Paparazi Savaşı

559 54 5
                                    

Yol boyunca hiç konuşmadı. Arabadan inerken şaşkınlığımın üstesinden ancak gelebilmiştim. Artık hayal kırıklığım yoktu. Beni savunmuştu. Sanırım savaştığı bir şeyler vardı. Ve beni sevdiğini itiraf etmişti. Haftalar önce annesi izin vermediği için dışarı çıkamadığı aklıma geldi. İnanmamıştım o zaman ama meğer doğruyu söylüyormuş. Aralarındaki şey neydi anlayabilmiş değildim ama normal bir anne oğul ilişkilerinin olmadığı kesindi. Belki de bir anne olarak oğlunu bir şeylerden korumaya çalışıyordu. Gerçi Deran'a derin bir anne sevgisiyle bakmadığı belliydi. Bu kadar birbirlerine nefretle bakacak ne yaşamış olabilirlerdi ki?

Okulda Başak'ın yanımızdan uzaklaşmaması gerektiğini açıklamıştık. Zaten ben de arkadaşımın yalnız kalmasını istemiyordum. Olanlardan Başak'a bahsetmemiştim. O da her zamanki gibi açıklayayım diye tepeme binmemişti. Garip, çıkmaya başlayınca daha çok ilgilenmesini bekliyordum. Ama çok dalgındı, ruh gibiydi. Bir süredir aklıma takılı kalan soruyu sordum.

"Başak, Selim hocayla platonik takılmıyorsun değil mi?"

"Yok canım, o benim hocam." Diye cevap verince üstelemedim.

Derse girdiğimizde ben hocanın dediklerini not almaya çalışırken Deran bana döndü.

"Dinle annem için özür dilerim. Biz pek anlaşamayız da."

"Anladım canım umarım kısa bir sürede aranız düzelir. Sonuçta o senin annen."

"Hayır." Diyerek ani bir çıkış yapınca şaşkın bir şekilde baktım. "Yani bizim aramızda normal anne oğul ilişkisi yok. O beni çok kıskanır. Ondan uzak durmalısın tamam mı? Merak etme ben seni koruyacağım."

Neden koruyacaktı? Annesi nasıl bir kadındı? Bu düşüncelerimi hoca böldü.

"Evet Deran lütfen son dediğim şeyi tekrar eder misin?"
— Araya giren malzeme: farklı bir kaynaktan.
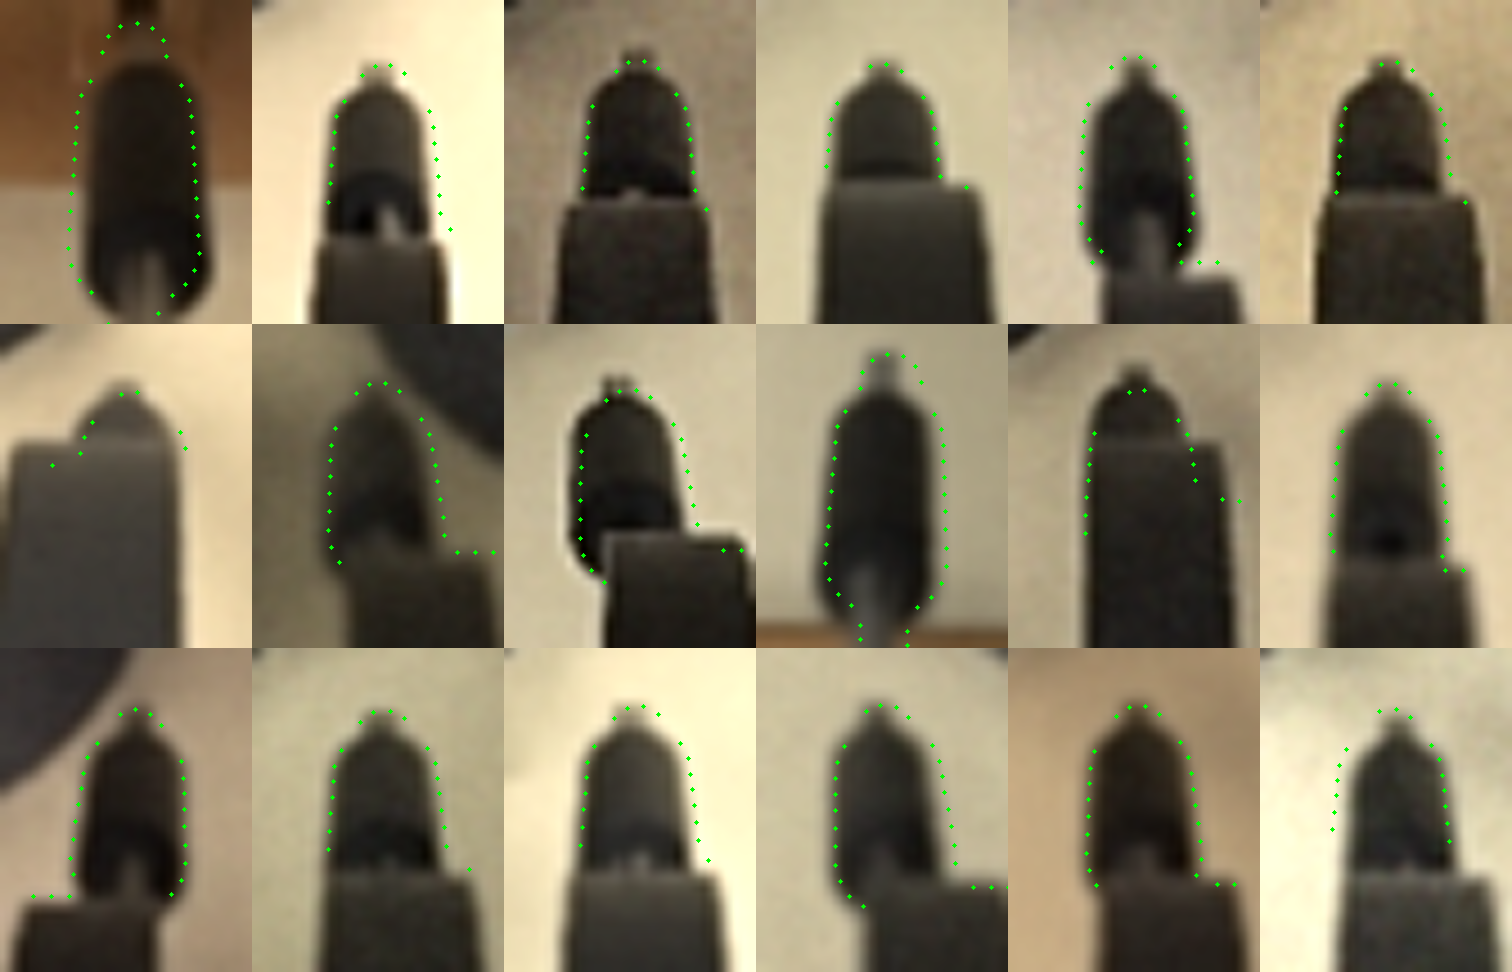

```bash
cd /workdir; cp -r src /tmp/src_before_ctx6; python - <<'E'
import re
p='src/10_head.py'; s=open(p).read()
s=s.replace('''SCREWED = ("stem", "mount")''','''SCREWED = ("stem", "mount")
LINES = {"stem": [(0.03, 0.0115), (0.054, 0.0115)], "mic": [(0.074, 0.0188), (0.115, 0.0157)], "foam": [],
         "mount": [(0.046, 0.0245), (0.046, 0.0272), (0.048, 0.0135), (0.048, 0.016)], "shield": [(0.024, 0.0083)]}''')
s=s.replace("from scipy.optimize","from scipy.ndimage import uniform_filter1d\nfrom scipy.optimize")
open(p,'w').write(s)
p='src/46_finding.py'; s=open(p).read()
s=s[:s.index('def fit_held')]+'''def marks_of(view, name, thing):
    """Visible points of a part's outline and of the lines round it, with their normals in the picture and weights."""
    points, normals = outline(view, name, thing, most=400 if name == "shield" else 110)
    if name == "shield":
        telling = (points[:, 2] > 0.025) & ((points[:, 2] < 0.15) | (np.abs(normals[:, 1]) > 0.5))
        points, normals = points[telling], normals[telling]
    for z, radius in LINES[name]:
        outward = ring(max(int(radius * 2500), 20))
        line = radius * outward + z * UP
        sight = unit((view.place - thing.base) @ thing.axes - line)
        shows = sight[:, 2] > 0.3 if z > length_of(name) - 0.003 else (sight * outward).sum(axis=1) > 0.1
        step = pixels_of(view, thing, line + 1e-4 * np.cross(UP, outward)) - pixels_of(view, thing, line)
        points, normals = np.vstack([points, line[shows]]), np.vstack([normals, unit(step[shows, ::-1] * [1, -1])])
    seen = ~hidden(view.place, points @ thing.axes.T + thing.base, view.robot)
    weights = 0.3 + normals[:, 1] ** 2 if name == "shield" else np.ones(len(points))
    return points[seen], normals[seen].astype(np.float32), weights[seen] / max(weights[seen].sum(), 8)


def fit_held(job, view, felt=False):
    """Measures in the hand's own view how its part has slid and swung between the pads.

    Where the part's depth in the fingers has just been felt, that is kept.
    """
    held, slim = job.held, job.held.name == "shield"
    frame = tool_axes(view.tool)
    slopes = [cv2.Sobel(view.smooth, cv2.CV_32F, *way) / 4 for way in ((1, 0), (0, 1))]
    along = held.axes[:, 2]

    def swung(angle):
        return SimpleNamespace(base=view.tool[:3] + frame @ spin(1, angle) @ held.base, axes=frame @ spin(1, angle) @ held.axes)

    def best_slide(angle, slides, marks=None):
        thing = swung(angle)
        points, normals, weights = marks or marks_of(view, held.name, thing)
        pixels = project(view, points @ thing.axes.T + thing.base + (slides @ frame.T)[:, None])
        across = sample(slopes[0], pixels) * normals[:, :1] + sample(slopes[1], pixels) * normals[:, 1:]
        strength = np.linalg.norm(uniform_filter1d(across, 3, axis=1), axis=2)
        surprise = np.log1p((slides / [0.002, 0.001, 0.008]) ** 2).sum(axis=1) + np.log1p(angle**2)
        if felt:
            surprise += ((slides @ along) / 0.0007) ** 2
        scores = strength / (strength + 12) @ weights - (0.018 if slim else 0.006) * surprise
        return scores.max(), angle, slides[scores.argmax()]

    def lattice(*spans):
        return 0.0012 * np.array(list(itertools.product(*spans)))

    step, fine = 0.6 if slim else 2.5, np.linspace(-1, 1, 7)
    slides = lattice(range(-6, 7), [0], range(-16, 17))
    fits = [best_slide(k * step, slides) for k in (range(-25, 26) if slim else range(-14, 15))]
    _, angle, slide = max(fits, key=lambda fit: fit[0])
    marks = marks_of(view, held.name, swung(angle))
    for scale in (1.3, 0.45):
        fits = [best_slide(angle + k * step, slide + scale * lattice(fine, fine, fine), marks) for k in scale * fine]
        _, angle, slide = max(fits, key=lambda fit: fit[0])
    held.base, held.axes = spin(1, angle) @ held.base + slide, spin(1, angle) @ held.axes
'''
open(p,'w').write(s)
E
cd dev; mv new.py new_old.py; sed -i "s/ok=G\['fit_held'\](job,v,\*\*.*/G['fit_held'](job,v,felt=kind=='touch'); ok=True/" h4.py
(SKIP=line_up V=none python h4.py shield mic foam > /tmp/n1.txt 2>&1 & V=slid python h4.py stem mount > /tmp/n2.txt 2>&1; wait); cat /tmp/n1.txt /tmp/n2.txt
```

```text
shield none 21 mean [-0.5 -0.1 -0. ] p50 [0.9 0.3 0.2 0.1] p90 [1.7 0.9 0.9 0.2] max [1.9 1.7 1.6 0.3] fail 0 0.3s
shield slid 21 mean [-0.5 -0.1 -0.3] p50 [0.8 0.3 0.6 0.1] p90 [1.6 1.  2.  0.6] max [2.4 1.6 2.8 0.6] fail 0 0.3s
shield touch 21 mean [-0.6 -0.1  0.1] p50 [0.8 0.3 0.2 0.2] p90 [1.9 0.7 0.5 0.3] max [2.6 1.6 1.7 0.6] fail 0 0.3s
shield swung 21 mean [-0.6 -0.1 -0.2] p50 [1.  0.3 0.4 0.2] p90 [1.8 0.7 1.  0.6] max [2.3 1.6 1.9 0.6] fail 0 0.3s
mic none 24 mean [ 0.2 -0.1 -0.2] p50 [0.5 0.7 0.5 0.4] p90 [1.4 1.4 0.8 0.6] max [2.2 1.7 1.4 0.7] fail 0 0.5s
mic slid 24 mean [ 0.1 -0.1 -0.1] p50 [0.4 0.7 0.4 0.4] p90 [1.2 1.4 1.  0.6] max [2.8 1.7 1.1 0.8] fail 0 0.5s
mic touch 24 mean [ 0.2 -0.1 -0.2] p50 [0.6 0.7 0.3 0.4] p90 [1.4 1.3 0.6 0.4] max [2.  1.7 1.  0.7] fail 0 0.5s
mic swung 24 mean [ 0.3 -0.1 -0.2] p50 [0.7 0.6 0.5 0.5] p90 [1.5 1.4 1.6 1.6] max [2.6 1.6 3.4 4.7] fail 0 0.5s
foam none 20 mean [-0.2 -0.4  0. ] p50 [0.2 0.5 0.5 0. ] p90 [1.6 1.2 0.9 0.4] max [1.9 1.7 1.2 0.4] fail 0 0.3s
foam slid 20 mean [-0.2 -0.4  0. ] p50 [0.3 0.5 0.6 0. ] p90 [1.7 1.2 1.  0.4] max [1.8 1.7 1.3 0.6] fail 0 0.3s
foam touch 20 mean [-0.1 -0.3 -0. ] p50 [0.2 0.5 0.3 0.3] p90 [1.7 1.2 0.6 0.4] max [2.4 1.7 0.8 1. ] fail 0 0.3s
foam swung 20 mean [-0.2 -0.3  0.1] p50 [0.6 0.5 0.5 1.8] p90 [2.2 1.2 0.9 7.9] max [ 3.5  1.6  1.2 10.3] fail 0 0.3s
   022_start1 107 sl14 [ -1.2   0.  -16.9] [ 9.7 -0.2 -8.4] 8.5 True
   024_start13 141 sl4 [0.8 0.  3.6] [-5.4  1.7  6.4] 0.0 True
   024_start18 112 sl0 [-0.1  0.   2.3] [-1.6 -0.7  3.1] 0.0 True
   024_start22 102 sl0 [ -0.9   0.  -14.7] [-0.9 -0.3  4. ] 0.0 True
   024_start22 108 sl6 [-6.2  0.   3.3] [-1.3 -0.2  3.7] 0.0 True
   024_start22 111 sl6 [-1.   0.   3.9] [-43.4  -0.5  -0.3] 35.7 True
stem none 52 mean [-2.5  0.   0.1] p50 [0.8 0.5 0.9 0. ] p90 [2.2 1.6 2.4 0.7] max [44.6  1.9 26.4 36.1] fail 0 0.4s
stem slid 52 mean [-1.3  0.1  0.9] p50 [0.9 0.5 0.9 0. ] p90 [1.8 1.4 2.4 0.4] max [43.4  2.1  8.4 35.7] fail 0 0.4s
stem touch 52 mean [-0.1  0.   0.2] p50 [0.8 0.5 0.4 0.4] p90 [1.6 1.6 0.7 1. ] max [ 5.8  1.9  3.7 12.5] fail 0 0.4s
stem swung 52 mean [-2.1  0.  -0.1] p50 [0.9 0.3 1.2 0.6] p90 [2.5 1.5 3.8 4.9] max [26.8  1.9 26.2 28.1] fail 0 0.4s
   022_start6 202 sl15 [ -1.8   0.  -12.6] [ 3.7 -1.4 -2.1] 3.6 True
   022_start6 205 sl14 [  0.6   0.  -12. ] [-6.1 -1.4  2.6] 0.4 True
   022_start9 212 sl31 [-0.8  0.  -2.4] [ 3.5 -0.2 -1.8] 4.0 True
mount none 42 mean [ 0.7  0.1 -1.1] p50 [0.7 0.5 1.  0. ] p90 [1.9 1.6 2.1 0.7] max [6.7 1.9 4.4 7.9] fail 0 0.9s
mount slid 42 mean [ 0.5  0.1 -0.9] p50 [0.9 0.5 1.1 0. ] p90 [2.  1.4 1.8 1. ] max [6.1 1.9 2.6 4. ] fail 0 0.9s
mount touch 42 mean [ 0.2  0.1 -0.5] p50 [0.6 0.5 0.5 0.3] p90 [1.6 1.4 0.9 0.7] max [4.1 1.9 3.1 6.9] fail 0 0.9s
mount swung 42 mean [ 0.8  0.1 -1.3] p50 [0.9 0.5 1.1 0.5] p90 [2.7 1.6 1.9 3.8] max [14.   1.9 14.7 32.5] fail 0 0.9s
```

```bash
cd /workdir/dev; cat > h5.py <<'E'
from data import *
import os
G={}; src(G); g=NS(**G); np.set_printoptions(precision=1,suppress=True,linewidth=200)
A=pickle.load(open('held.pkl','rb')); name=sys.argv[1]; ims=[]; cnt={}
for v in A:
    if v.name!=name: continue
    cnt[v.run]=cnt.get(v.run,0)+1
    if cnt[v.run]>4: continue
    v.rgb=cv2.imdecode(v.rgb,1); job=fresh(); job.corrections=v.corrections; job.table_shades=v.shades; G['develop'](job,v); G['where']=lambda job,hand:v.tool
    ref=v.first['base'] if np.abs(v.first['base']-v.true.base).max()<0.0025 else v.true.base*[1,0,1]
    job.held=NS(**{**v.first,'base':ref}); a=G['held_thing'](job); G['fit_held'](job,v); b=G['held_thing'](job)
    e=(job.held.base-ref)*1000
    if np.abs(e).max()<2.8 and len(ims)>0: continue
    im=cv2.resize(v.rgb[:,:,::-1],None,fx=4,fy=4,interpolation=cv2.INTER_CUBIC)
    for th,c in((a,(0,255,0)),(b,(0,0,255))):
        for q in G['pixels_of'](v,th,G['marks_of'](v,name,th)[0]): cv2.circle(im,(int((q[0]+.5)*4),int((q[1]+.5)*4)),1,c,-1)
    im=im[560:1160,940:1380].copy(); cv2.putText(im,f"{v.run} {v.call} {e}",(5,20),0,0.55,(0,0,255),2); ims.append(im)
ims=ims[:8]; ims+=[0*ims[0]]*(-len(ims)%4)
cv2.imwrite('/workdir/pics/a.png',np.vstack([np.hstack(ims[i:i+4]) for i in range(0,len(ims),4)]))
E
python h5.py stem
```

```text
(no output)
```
Hemen önüme döndüm. Kıpkırmızı olmuştum. Umarım Deran çok rezil olmazdı diye düşünürken Deran mucizevi bir şekilde hocanın son cümlesini eksiksiz olarak söyledi. Ağzım açık Deran'a bakakalmıştım. Derslerde çok iyi olmalıydı. Hoca bile şaşkın görünüyordu.

Çıkışta beni lüks bir kafeye kahve içmeye davet etti. Daha önce paparazilerden korunmaya çalışmamız gerektiğiyle ilgili söylediklerinden dolayı bunu beklemiyordum.

"Ama hani pek ortalarda görünmeyecektik?"

"Arabayla gidip geliriz. Görünmeyiz."

"Tamam ama çok vaktim yok. Bir saat." Dedim çünkü akşam kovan toplantısı vardı. Ona bunu söyleyemezdim. Neyse ki ne işim olduğunu pek sorgulamadı.

Arabaya bindiğimizde ilk kez böyle lüks bir yere takılacak olmanın heyecanı içindeydim. Deran arabayı sürerken bana açıklamada bulunmaya başladı. Gözünü beklediğim gibi yoldan ayırmıyordu.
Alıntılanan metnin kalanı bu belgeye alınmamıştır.